In practice computing the c.d.f. of binomial random variables is rather tedious and there aren’t great shortcuts for small samples. If you got a question like this on an exam, you’d want to use the binomial p.m.f. repeatedly, like this:

\[ \begin{align} P(B \le 3) &= P(B = 0) + P(B = 1) + P(B = 2) + P(B = 3) \\ &= \binom{12}{0} 0.5^0 0.5^12 + \binom{12}{1} 0.5^1 0.5^11 + \binom{12}{2} 0.5^2 0.5^10 + \binom{12}{3} 0.5^3 0.5^9 \end{align} \]
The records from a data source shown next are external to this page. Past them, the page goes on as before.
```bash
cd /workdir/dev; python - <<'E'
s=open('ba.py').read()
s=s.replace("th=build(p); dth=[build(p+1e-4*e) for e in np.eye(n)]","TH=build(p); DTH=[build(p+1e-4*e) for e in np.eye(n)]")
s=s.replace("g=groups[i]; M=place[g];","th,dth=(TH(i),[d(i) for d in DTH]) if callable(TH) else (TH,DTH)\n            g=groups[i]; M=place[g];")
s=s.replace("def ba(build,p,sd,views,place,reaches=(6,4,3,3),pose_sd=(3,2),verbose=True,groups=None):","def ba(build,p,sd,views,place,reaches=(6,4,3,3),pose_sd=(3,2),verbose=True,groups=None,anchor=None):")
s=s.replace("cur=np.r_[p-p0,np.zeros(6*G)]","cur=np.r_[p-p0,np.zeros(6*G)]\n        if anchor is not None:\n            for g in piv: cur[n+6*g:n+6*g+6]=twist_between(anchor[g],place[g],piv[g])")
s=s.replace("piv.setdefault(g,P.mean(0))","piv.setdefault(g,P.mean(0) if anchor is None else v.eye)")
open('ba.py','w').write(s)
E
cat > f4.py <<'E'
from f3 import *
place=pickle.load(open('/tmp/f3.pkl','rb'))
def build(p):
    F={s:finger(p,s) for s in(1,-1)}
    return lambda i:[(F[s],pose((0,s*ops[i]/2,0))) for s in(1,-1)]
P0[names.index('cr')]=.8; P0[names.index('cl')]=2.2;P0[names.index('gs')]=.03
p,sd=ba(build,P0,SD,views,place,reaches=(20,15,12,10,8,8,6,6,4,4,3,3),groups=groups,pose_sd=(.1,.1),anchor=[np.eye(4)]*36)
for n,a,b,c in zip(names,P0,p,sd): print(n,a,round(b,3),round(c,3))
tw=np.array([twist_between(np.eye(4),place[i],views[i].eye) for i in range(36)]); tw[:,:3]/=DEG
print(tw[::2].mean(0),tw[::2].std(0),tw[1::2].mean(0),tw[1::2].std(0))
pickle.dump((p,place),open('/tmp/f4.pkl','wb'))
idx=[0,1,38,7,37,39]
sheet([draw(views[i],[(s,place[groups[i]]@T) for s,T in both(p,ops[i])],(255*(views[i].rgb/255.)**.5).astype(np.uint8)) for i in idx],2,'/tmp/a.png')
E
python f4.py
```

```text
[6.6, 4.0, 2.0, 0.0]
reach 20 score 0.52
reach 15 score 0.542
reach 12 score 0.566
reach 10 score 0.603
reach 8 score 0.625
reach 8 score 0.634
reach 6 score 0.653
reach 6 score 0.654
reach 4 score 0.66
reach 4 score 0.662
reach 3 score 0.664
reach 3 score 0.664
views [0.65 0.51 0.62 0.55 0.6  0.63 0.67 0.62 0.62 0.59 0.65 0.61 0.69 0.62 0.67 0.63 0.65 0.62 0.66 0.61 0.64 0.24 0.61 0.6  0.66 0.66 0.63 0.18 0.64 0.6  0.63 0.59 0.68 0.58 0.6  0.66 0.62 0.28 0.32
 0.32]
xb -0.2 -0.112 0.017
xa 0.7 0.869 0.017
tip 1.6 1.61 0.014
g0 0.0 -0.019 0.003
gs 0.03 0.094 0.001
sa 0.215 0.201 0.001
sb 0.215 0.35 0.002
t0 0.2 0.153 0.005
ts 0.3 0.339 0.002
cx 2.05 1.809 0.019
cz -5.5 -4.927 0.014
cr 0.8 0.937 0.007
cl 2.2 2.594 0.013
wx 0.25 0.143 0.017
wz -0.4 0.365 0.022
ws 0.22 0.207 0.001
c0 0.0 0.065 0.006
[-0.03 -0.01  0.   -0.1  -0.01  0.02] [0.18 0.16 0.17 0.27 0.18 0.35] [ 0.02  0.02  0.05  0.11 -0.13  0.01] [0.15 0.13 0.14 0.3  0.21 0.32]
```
Finally, sometimes we are interest in one sided sign tests. For the test

\[ \begin{align} H_0: m \le 3 \qquad H_A: m > 3 \end{align} \]

the p-value is given by

\[ P(B > 3) = 1 - P(B \le 2) \]

which we calculate with

```
1 - cdf(X, b - 1)
#> [1] 0.9807129
```

For the test

\[ H_0: m \ge 3 \qquad H_A: m < 3 \]

the p-value is given by

\[ P(B < 3) \]

which we calculate with

```
cdf(X, b)
#> [1] 0.07299805
```

To verify results we can use the `binom.test()`

from base
R. The `x`

argument gets the value of \(B\), `n`

the value of \(N\), and `p = 0.5`

for a test of
the median.

That is, for \(H_0 : m = 3\) we would use

```
binom.test(3, n = 12, p = 0.5)
#>
#> Exact binomial test
#>
#> data: 3 and 12
#> number of successes = 3, number of trials = 12, p-value = 0.146
#> alternative hypothesis: true probability of success is not equal to 0.5
#> 95 percent confidence interval:
#> 0.05486064 0.57185846
#> sample estimates:
#> probability of success
#> 0.25
```

For \(H_0 : m \le 3\)

```
binom.test(3, n = 12, p = 0.5, alternative = "greater")
#>
#> Exact binomial test
#>
#> data: 3 and 12
#> number of successes = 3, number of trials = 12, p-value = 0.9807
#> alternative hypothesis: true probability of success is greater than 0.5
#> 95 percent confidence interval:
#> 0.07187026 1.00000000
#> sample estimates:
#> probability of success
#> 0.25
```

For \(H_0 : m \ge 3\)

```
binom.test(3, n = 12, p = 0.5, alternative = "less")
#>
#> Exact binomial test
#>
#> data: 3 and 12
#> number of successes = 3, number of trials = 12, p-value = 0.073
#> alternative hypothesis: true probability of success is less than 0.5
#> 95 percent confidence interval:
#> 0.0000000 0.5273266
#> sample estimates:
#> probability of success
#> 0.25
```

All of these results agree with our manual computations, which is reassuring.